Already kind of exists, because:
If you’re thinking that you’ve seen the whole “build your own prom date plot” before, it’s because you have, more or less, in Weird Science. And, like, two different episodes of Buffy the Vampire Slayer, at least. And arguably My Fair Lady, sort of. It’s durable.
Bonus fact: This scenario would be an Oedipal nightmare of epic proportions.

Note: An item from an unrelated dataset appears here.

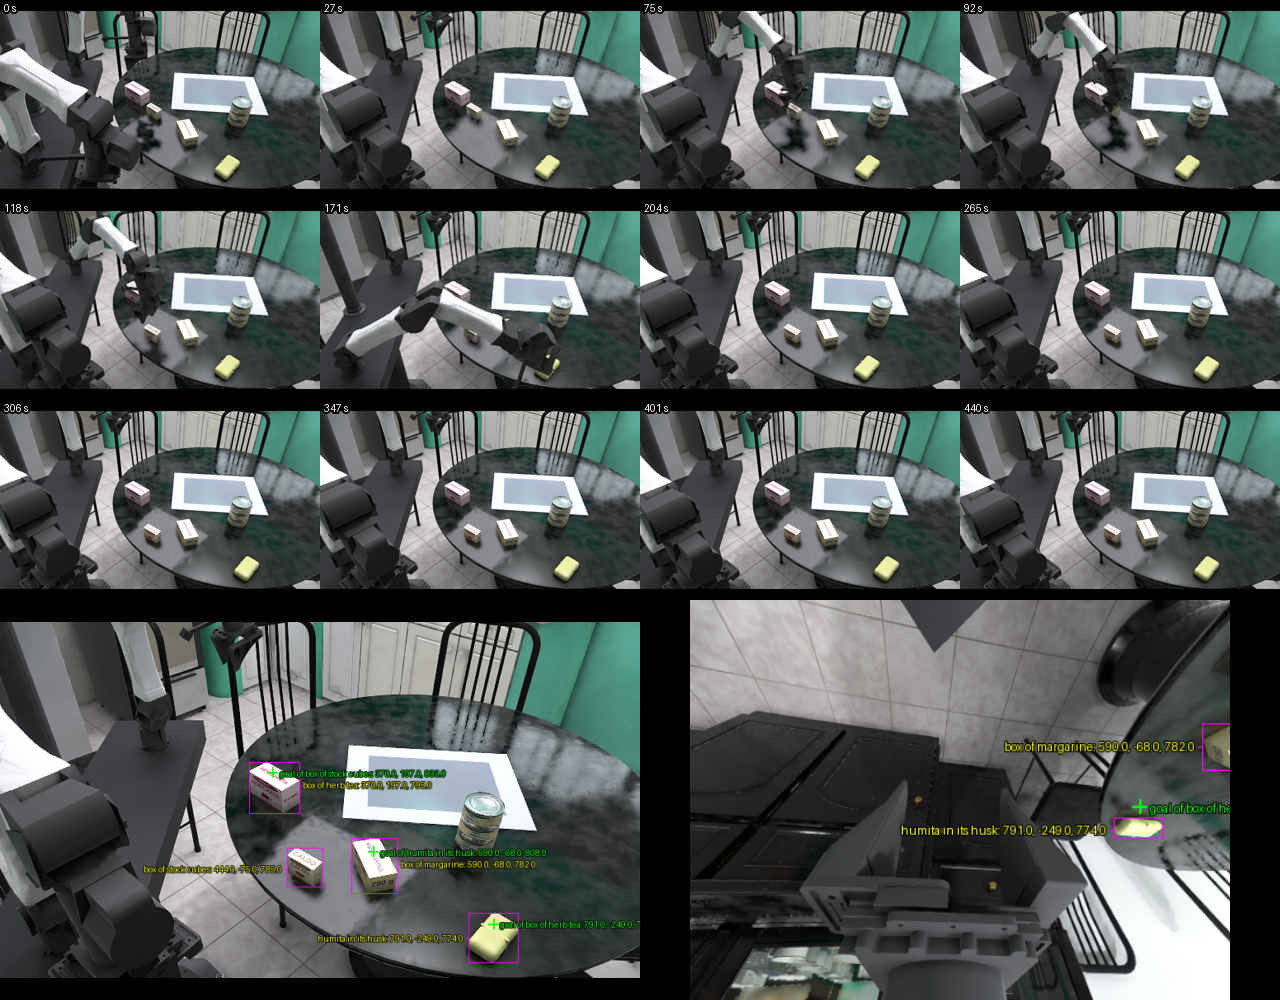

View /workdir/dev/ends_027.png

4) Sexy Teenaged Dr. Jekyll and Mr. Hyde In Love
This works out to be sort of the mirror image of the Frankenstein plot. This time, instead of building a perfect date, our teen chemistry whiz (we’ll make him a guy this time), is making a perfect version of himself. The obvious way to play this is to make the Jekyll character a dork, and the Hyde version impeccably cool. A slightly bolder and more interesting version would hew closer to Stevenson’s original vision, in which Jekyll isn’t trying to create an alter ego at all, but rather to repress his libidinous (and possibly homosexual) urges. That’s an impulse a lot of teenagers can relate to, I’m sure. One of the nice things about Jekyll/Hyde — well, one of the really problematic and gross things, in fact, but also one of the things that makes it a compelling story, is that Jekyll’s potion does seem to have the effects that he wants it to have, at least at first. He really does purify his “normal” persona. And in the versions where he’s provided with a love interest, she IS captivated by the new and improved Purity!Jekyll — there’s never a sense that completely repressing the Hyde persona was a bad idea in and of itself, even without the unexpected consequences. So translating this into highschool terms, you need a guy who feels like he could get his dream girl to like him if he wasn’t constantly distracted by how much he wants to have sex with her. He doses himself with Hormone-B-Gone, and it works! Not just as in “his urges go away,” but as in “he totally does get the girl.” Again, this plot is inherently kinky verging on creepy, since arguably what our teenaged Jekyll has done is to chemically delay the onset of puberty.
Step 1: Mr. Hyde.
Step 2: Sexy Hyde.
Step 3: Jekyll/Hyde is much less robust than some of the stories we’ve been looking at here. ALL it can really be “about” is mankind’s failed attempt to control the baser urges of its nature.
Step 4: To reverse this, we need a plot where mankind SUCCESSFULLY controls the baser urges of its nature.
Step 5: So we end up with a Jekyll/Hyde plot where eventually there is no Hyde. Rather, Jekyll creates a perfected super-serum that completely eliminates every unworthy human emotion. No bad side effects. Okay, maybe it makes you sparkle in the daylight. This being paranormal romance, I suppose it will have to turn out that lust is not an unworthy emotion (which is skirting pretty far afield from Stevenson’s original vision — but again, all you need is 25%).
Already kind of exists because:
And that’s all I have to say about that.
Now if you’ll excuse me, I need to get back to working on my own paranormal romance novel, tentatively titled “Sexy Teenaged Shark From Jaws In Love.” Hollywood, here I come!